Suisse

Chute dramatique de Franziska Rochat-Moser dans les Préalpes

Vaud. Une corniche a cédé sous la championne, qui faisait une randonnée au-dessus de L'Etivaz. L'état de la victime est critique

La marathonienne Franziska Rochat-Moser a été victime mercredi après-midi d'un grave accident lors d'une course de montagne dans les Préalpes vaudoises. Au CHUV où elle a été héliportée par Air Glacier, elle était hier soir dans un état critique après avoir subi une intervention chirurgicale. A 36 ans, cette sportive qui s'est retirée l'année dernière de la compétition reste une des figures parmi les plus populaires de Suisse. Outre sa victoire au marathon de New York qu'elle avait gagné en 1997, le couple qu'elle forme avec le cuisinier Philippe Rochat n'y est pas pour rien: aux portes de Lausanne, tous deux animent le restaurant de l'Hôtel de Ville de Crissier que Freddy Girardet a rendu mondialement célèbre. Le drame s'est déroulé au sommet des crêtes qui surplombent au nord les Diablerets. Avec deux compagnons de 50 et 55 ans, Franziska Rochat-Moser a entrepris une course à peau de phoque très pratiquée qui part de L'Etivaz (1140 mètres d'altitude) pour monter jusqu'au col de Seron (2153 m). Là, les trois randonneurs ont enlevé leurs skis pour suivre une arrête et se rapprocher de La Para (2540 m), un sommet de cette petite chaîne des Préalpes. Dans des conditions satisfaisantes, cette ascension ne présente pas de difficultés particulières. Mais si l'arrête est relativement large, son versant nord donnant sur la combe rocheuse qui domine le vallon de L'Etivaz est vertigineux. Le drame s'est produit vers 14 h 30, alors que le groupe redescendait vers le col de Seron pour récupérer ses skis. A la suite de ses deux compagnons, Franziska Rochat-Moser s'est engagée sur une corniche de neige qui a cédé sous son poids. Elle a alors fait une chute de 500 à 700 mètres et s'est retrouvée ensevelie sous la coulée qu'elle avait provoquée.
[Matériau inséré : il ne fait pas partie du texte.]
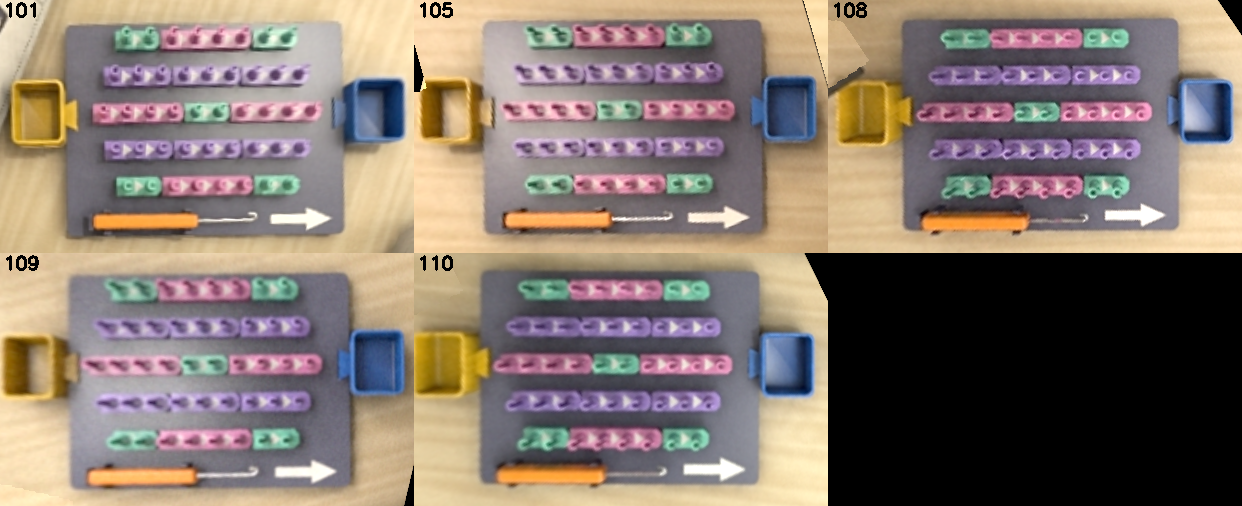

Ses accompagnateurs étaient très bien équipés et disposaient d'une radio et de téléphones mobiles, pelles et sondes. Tandis que l'un alertait les secours, l'autre est parvenu à se rendre à ski jusqu'où se trouvait Franziska Rochat-Moser. Grâce aux DVA (système de détection de victimes d'avalanche) dont ils s'étaient munis, le sauveteur improvisé a pu dégager rapidement la malheureuse. Deux hélicoptères d'Air Glacier n'ont pas tardé à les repérer. Les conditions du drame ne sont pas encore exactement établies. Mais dans la région, c'est la stupeur. D'abord en raison de l'identité de la victime, mais aussi des circonstances. Aux Diablerets, un alpiniste aguerri ne comprend pas: «Aucun d'entre nous ne se lancerait dans une telle course actuellement. Car les conditions d'enneigement la rendent extrêmement dangereuse. Ne gelant pas la nuit, le manteau de neige est très mouvant. De plus les trois randonneurs sont arrivés dans la zone exposée en début d'après-midi, au plus mauvais moment.» Entre mardi et mercredi, quatre personnes sont décédées dans les Alpes suisses après avoir été emportées par des avalanches ou coulées.